Okay folks, I hate to admit this, I really do, but I am homesick. This usually happens once or twice a year, but it seems for some reason to hit me more often than usual. I don’t know if it’s because I am finally turning into a lady, or menopause is hitting me up at 26 years old (if it is the menopause thing, FML, legit).
I am a very family oriented person. As you guys know by now, my family is big, trust me bigger is better. ALWAYS BETTER. Having a big family however, makes your realize how much you miss everything in each family members life. For instance, when I left to venture out this way at 17 years old, my baby sister was 10. Now, she’s 19 years old, already finished a year of school and is legal. LEGAL!!!

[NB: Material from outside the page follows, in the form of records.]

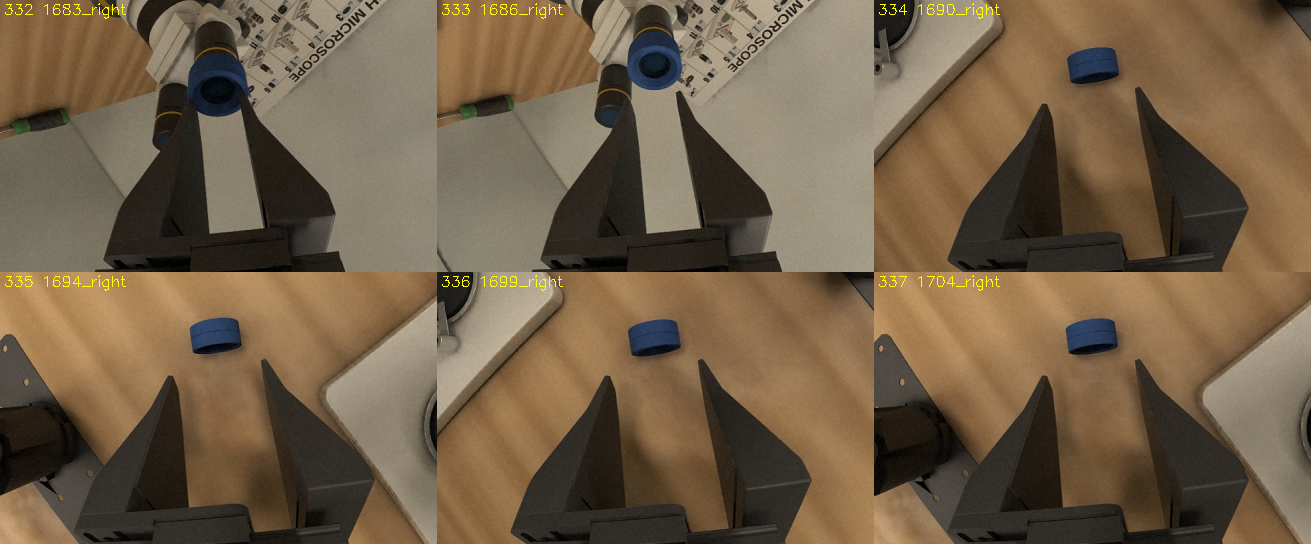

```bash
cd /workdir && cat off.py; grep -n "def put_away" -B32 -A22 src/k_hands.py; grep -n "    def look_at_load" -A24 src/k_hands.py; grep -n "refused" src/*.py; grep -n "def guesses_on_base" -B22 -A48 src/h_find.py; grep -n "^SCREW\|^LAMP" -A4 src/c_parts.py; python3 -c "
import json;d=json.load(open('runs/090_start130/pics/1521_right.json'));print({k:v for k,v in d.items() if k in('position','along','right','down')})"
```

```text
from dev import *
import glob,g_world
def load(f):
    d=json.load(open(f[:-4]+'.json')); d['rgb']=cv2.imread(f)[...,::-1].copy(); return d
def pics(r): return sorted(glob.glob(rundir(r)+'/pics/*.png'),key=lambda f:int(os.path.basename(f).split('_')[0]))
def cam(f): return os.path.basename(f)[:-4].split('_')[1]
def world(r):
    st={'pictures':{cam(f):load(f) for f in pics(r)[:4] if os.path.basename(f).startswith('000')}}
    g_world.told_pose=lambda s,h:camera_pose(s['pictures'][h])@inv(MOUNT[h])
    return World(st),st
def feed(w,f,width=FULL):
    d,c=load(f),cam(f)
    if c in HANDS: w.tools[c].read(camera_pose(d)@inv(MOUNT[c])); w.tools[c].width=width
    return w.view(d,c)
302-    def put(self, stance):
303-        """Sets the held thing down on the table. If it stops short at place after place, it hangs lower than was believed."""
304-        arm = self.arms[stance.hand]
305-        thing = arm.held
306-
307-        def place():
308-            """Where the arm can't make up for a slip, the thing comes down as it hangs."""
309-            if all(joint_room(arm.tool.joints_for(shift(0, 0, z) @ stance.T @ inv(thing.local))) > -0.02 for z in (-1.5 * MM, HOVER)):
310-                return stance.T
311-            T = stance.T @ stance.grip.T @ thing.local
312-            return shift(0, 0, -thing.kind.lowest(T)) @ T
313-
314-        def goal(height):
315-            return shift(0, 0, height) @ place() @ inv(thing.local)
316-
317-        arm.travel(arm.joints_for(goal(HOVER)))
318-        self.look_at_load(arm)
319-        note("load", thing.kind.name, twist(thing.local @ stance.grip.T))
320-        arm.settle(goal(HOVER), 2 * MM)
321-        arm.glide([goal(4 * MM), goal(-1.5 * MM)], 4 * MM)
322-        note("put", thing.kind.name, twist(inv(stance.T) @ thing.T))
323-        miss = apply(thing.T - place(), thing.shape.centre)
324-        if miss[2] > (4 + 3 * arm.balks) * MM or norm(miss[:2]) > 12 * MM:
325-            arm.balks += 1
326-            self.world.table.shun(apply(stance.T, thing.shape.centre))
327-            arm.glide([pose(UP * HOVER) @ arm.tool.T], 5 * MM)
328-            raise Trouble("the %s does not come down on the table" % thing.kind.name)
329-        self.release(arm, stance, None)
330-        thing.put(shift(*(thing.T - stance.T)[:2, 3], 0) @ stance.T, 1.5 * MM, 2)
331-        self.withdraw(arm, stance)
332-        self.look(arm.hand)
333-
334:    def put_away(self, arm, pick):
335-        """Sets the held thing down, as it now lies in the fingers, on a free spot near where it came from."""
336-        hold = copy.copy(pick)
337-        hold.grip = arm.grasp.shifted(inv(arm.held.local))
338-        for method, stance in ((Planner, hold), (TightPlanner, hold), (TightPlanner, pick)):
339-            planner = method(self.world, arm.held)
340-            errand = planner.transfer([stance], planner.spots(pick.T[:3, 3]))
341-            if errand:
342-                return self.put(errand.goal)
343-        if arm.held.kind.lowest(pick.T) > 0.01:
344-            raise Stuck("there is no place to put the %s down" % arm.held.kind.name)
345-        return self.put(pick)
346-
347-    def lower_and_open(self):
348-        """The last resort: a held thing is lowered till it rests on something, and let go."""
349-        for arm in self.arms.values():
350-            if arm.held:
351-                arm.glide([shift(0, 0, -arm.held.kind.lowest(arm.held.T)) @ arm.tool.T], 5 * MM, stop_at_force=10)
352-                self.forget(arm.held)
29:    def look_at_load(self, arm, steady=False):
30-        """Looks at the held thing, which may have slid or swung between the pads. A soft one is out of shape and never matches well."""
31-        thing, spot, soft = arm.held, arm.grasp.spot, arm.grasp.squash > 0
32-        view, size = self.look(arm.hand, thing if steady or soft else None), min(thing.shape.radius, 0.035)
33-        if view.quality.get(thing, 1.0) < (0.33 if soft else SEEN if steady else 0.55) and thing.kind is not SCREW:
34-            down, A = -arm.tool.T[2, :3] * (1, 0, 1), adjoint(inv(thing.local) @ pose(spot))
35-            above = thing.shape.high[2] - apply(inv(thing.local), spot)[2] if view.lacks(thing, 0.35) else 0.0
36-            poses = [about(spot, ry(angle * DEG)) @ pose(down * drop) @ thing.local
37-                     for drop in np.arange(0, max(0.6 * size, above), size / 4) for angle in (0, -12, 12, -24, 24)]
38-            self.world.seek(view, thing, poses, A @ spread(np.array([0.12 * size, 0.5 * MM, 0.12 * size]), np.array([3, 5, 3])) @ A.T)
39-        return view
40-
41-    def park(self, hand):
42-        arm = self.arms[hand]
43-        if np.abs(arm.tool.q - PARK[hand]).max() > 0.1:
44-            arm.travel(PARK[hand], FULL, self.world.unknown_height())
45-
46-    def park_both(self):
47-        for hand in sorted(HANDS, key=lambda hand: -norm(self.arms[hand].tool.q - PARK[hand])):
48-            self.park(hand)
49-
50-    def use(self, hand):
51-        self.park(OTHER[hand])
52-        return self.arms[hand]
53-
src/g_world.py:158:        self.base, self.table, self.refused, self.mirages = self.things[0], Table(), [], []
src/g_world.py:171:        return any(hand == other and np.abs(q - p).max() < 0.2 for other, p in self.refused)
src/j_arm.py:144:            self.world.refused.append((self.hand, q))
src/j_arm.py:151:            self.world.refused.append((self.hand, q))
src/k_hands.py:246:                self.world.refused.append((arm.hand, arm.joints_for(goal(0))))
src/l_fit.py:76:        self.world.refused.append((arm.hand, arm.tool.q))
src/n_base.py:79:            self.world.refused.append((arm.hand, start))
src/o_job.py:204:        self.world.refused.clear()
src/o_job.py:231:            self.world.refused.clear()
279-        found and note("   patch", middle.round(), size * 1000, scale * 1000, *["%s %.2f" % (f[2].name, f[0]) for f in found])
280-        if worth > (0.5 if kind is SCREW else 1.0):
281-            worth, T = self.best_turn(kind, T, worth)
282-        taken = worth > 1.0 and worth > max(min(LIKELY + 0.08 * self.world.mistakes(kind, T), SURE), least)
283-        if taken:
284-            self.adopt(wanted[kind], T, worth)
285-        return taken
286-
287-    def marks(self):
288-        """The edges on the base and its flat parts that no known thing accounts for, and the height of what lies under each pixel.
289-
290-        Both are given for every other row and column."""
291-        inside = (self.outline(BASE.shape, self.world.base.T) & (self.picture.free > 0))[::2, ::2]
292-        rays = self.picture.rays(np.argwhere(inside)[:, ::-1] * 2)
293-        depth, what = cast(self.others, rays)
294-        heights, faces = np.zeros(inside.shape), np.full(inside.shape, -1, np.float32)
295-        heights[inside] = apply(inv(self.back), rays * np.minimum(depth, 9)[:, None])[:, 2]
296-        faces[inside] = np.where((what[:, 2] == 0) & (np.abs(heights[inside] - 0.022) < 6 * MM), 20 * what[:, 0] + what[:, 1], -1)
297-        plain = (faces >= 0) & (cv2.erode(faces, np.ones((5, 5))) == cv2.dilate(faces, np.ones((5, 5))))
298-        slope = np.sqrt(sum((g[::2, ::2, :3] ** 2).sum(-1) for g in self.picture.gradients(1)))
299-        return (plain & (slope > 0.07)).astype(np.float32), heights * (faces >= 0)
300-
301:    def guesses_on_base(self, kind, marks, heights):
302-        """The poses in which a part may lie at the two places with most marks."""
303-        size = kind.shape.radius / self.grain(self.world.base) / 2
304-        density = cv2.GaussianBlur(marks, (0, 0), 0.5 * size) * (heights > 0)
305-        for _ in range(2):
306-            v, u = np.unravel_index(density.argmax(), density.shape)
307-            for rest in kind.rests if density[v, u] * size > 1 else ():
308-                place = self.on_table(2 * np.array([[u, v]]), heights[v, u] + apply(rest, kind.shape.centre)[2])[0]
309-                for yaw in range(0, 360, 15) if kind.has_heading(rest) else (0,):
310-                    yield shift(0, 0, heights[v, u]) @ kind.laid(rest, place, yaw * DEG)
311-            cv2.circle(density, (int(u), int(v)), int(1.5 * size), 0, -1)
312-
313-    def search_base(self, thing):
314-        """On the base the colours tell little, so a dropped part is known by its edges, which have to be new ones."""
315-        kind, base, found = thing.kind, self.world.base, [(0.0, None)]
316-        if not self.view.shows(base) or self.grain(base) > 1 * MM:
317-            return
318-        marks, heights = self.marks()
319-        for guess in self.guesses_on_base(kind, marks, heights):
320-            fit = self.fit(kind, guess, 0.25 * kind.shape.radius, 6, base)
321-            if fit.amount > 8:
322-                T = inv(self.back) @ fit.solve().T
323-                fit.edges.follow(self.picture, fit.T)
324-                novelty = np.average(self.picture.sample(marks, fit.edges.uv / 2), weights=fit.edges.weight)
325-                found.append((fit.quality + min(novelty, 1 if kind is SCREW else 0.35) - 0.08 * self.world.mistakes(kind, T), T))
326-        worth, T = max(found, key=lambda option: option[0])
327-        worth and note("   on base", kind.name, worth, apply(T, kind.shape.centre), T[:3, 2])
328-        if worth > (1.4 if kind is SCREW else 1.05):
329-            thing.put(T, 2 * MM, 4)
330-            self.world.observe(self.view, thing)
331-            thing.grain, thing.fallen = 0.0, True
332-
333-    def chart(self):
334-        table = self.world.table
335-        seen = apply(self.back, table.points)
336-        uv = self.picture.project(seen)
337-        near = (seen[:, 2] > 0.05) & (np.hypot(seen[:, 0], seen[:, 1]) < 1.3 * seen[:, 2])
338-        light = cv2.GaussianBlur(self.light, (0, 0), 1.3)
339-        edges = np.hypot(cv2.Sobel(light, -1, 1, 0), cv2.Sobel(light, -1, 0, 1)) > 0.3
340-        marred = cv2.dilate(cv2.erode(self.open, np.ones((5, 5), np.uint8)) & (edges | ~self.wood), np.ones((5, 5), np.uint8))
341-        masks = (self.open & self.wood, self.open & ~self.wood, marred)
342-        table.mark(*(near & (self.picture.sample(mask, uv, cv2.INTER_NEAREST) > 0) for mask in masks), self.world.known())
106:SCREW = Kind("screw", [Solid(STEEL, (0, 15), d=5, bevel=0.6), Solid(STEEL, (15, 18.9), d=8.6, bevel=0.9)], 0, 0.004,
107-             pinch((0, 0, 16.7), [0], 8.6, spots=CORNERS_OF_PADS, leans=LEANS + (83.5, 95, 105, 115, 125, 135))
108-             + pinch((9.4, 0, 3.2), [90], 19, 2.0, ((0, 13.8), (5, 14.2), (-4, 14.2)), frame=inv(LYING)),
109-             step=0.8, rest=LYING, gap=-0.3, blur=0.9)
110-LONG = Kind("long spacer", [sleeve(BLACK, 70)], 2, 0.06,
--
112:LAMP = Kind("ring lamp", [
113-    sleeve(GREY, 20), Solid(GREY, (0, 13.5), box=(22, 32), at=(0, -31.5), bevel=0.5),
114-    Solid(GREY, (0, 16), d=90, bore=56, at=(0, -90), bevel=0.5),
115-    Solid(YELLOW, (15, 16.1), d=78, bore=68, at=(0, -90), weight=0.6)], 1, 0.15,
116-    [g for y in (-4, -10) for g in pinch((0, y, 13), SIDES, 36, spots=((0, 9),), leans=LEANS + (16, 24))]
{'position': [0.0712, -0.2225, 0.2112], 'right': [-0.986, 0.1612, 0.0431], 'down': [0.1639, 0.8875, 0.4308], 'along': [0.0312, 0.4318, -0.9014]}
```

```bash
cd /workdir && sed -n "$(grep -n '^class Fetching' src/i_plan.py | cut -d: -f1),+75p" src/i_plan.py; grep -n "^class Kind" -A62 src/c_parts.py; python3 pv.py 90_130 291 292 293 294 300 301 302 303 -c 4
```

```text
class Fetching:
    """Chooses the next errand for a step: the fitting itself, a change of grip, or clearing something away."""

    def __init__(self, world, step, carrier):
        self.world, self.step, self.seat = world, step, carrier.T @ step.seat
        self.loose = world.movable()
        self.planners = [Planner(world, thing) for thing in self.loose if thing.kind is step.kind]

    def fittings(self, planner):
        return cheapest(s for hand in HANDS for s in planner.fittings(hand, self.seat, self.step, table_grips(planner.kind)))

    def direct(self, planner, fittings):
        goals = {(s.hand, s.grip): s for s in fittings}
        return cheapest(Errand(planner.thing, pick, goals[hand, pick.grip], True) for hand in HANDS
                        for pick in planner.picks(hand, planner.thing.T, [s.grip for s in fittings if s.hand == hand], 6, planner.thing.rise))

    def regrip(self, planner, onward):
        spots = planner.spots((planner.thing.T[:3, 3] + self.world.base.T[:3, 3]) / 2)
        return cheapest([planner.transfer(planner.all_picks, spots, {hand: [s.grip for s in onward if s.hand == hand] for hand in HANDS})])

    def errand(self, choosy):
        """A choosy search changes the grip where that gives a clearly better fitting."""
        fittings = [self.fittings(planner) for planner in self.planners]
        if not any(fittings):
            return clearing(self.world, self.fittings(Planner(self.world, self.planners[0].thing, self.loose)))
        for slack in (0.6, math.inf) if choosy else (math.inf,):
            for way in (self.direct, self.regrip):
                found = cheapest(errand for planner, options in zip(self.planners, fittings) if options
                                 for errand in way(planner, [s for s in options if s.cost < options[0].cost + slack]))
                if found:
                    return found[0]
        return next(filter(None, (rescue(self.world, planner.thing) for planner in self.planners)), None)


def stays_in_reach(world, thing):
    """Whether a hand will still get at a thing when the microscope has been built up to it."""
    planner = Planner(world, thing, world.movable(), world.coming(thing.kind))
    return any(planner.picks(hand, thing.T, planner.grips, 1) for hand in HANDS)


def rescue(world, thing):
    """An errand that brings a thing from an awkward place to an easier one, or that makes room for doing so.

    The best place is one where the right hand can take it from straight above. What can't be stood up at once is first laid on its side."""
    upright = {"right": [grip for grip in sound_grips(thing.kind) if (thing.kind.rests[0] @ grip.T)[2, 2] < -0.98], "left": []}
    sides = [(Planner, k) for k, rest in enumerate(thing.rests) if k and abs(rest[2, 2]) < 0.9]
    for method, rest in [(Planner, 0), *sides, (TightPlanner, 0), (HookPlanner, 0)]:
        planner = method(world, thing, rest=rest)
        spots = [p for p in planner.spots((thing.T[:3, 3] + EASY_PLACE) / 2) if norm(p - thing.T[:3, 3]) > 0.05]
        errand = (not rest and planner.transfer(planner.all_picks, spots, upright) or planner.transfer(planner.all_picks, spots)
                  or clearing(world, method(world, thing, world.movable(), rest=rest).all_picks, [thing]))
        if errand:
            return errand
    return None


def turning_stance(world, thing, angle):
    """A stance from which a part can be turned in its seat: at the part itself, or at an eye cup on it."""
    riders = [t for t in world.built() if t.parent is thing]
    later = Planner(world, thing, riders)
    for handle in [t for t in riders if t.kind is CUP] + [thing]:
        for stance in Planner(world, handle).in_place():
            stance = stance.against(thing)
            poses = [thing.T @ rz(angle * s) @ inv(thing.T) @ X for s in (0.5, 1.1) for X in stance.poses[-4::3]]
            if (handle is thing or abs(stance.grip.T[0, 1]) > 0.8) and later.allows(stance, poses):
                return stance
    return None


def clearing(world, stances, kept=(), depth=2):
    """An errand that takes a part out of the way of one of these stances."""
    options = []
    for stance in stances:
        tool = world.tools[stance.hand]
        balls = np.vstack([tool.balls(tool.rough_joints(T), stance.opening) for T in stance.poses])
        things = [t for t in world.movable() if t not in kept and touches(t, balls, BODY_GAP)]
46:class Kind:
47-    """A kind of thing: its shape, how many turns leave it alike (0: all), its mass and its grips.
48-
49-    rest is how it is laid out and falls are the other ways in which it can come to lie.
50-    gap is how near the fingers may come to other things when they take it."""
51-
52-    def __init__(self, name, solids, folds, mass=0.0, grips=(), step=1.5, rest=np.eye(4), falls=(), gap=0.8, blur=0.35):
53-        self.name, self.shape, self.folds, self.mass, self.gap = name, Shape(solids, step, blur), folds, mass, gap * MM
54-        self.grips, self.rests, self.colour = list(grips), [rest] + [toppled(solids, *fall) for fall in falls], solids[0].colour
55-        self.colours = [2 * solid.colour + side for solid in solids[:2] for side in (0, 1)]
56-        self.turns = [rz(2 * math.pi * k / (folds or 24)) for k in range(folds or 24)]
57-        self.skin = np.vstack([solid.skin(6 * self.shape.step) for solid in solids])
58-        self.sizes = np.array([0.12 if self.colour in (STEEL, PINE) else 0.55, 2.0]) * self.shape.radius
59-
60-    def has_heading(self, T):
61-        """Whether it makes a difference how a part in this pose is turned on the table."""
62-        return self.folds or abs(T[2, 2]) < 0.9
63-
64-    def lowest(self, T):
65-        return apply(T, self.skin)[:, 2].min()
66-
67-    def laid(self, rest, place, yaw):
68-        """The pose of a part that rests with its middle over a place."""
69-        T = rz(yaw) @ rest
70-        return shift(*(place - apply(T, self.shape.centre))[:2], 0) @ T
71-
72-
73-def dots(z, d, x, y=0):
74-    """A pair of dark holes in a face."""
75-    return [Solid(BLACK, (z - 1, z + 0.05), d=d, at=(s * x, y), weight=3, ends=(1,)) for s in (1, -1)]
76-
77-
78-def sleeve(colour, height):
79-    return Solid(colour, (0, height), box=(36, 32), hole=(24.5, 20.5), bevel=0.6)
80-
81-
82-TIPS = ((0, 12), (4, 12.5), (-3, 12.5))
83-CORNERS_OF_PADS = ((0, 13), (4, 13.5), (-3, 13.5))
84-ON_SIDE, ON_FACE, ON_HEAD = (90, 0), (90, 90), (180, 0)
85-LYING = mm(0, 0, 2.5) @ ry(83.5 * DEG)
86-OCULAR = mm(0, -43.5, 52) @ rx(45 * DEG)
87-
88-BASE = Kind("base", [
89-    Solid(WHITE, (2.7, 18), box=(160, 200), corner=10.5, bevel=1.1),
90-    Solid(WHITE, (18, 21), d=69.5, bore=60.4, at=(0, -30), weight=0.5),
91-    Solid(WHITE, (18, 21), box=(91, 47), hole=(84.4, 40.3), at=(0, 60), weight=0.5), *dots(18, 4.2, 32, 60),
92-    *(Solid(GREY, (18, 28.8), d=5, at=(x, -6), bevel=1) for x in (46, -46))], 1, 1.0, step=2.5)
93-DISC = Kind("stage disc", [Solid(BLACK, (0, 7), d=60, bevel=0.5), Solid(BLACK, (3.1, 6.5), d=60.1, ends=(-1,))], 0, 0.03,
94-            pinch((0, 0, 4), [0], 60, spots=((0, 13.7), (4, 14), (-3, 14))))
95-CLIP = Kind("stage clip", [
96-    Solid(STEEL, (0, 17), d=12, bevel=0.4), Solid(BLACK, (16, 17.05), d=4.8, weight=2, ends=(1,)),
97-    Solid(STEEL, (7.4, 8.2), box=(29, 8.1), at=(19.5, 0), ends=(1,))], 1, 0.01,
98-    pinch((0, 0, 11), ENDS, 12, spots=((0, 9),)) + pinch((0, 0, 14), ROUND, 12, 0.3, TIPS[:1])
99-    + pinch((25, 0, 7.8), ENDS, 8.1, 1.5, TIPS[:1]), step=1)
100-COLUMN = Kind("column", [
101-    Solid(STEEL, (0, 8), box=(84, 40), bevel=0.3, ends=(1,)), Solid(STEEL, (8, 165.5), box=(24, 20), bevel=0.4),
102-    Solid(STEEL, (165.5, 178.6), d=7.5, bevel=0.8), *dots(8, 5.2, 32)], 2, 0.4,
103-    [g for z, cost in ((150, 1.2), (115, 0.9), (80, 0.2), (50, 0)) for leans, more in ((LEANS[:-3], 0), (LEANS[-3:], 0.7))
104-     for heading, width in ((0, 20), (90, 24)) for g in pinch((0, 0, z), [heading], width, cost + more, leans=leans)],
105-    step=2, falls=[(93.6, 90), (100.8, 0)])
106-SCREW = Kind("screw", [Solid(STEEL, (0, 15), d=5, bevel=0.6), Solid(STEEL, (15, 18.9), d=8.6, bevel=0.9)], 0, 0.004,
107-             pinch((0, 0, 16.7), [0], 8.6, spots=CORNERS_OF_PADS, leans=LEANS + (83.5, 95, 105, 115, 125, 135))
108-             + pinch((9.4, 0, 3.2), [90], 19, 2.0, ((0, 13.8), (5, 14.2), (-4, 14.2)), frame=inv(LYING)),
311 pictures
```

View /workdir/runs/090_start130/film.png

It’s crazy looking back at all the memories I’ve shared with my family. So, well I dwell a little on missing my folks back home; let me share with you some childhood stories spent with the family. The best way to spend a childhood I say.
When I was little, I never really wore clothes. Now, I know what you are thinking; makes sense little native girl running naked with maybe just maybe a loin cloth wrapped around her waist. But no friends, this is not the case. Most days after a bath, I would wrap bandanas around me (yes, I know similar to a loin cloth). For no reason really. It wasn’t that I wanted to be a super hero, or a paper bag princess, or that I wanted to instill a stylish trend in my family. It was that I was a fucked up little girl with a terrible mushroom cut and had too big of an imagination to understand it. Forgot to mention, with my ever so stylish bandana swag I always wore my ruby reds. This photo my friends, has haunted me throughout my entire life.
My grandmother collects these Royal Doulton figurines. They were displayed all over the house. I memorized all their names and everything. One night when grandma went off to play bridge with her golden girls; myself and my two older sisters decided to pull out the doll house and play with grandma’s Royal Doultons. Which looking back was kind of useless since they were made of glass so we couldn’t move the bitches. But it was still pretty cool back then. I tell you we felt like rebels. Still haven’t told grandma. For that grandma I am truly sorry. Maybe.(Grandman would have done the same).
Our dishwasher would break all the time when I was a child. For awhile, we had to physically clean our dishes. PHYSICALLY CLEAN THEM….OH THE HORROR!!!
One night after dinner, my brother brought us all downstairs to see the new NINTENDO 64. He was playing while all four of my sisters and I watched, amazed. Mom, was upstairs and kept yelling what sounded to me like jiberish. NonE of us were paying attention really. Our focus was on Mario’s quest to save Princess Peach. So after awhile of mom squaking at us, she starts throwing the pots and pans out the front door. We noticed, shrugged it off. BIG MISTAKE!
OUT OF NOWHERE, LIKE A WILD BEAST RAGING!!!! Mom storms downstairs into our peaceful video game experience rips the NINTENDO 64 out from the cords, and throws the damn system outside. Honestly, I’ve never been so dramatized in all my video game experiences IMy brother lost all of his progress because he didn’t save before mom raped the poor system. I’ve been an avid video game saver ever since.
Anyways, long story short, mom throws everything outside because none of us did the dishes. Dishes have never been so clean since then.
Every summer we take a long 8 hour trek up to grandma’s in a little town called, Wiarton. From Ottawa to Wiarton, with 8 people snug in a Van, plus one dog my claustrophobia hit the roof. One time, after a hot and sweaty ride, with the smell of dog and B O in the damn vehicle, I was literally sticking my head out the tiny opening of the window just to survive. I looked like a stoned kitty licking the air to rid myself of dry mouth. When we were finally pulling up grandma’s long drive way, I took off my seat belt, practically standing in the van, so excited to get the hell out this hot box. However, my dad hit the breaks real hard, which made my dog fling back, butt first.
I still remember it so vividly like it was yesterday. My poor, finger. My poor, poor dog. You see, when my dad hit the breaks, I lunged forward and my dog lunged backward. (I’m trying to find a poetic way to say this, but yeah it’s just not happening). My finger went in my dog’s butt. End of story.
Oddly, I think I’m done with flashing back to childhood memories. Yeah, the butt-finger thing pretty much does it. Regardless, there is still no place like home.